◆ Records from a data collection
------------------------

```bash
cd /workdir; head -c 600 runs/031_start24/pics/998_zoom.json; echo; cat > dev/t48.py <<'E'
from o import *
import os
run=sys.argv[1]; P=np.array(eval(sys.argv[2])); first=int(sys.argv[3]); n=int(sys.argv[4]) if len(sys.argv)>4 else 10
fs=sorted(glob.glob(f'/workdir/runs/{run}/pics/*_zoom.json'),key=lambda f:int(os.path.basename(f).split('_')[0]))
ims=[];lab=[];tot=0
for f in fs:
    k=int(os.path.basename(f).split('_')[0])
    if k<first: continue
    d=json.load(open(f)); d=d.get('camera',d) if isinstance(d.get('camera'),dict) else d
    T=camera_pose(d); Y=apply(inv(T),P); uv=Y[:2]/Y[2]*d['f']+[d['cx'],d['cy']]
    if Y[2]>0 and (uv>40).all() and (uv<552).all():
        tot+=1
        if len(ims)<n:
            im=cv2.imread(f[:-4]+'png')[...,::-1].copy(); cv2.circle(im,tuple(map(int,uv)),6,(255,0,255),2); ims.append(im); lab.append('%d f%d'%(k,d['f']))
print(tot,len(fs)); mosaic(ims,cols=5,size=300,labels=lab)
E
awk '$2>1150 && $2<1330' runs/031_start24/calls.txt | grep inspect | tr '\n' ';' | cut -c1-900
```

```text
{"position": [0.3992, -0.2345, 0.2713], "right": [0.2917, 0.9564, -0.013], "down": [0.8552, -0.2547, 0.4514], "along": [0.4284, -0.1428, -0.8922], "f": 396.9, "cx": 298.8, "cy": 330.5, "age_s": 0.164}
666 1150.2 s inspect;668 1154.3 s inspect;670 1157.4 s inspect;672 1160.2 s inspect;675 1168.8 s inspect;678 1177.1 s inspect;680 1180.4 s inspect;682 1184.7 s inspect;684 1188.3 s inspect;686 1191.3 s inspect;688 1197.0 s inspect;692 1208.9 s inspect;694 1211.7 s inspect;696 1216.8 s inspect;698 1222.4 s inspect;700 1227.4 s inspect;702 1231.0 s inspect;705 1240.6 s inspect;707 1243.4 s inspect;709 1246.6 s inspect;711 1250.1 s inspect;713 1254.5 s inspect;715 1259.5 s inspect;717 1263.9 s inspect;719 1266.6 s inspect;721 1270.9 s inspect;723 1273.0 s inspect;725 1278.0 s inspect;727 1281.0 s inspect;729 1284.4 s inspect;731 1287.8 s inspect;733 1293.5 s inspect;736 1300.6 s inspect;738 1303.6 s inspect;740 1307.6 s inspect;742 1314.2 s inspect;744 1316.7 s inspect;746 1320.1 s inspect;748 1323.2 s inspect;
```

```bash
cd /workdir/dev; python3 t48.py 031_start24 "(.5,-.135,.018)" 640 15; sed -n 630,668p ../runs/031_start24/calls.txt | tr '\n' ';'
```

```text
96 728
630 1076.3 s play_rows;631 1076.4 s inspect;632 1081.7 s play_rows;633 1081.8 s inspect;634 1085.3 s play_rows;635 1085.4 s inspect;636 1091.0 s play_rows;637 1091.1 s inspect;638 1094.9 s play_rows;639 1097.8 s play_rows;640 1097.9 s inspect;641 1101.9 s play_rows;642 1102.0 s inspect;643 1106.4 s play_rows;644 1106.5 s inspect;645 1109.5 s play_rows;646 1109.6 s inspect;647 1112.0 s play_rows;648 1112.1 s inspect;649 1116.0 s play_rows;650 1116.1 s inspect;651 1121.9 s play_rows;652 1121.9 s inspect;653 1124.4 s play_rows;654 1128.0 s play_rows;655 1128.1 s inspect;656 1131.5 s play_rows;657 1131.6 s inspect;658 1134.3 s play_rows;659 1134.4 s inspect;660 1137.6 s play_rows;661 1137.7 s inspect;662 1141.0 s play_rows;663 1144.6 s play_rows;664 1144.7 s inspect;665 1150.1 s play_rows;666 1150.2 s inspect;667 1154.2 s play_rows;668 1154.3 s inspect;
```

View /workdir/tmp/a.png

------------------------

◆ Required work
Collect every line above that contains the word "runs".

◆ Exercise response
cd /workdir; head -c 600 runs/031_start24/pics/998_zoom.json; echo; cat > dev/t48.py <<'E'
fs=sorted(glob.glob(f'/workdir/runs/{run}/pics/*_zoom.json'),key=lambda f:int(os.path.basename(f).split('_')[0]))
awk '$2>1150 && $2<1330' runs/031_start24/calls.txt | grep inspect | tr '\n' ';' | cut -c1-900
cd /workdir/dev; python3 t48.py 031_start24 "(.5,-.135,.018)" 640 15; sed -n 630,668p ../runs/031_start24/calls.txt | tr '\n' ';'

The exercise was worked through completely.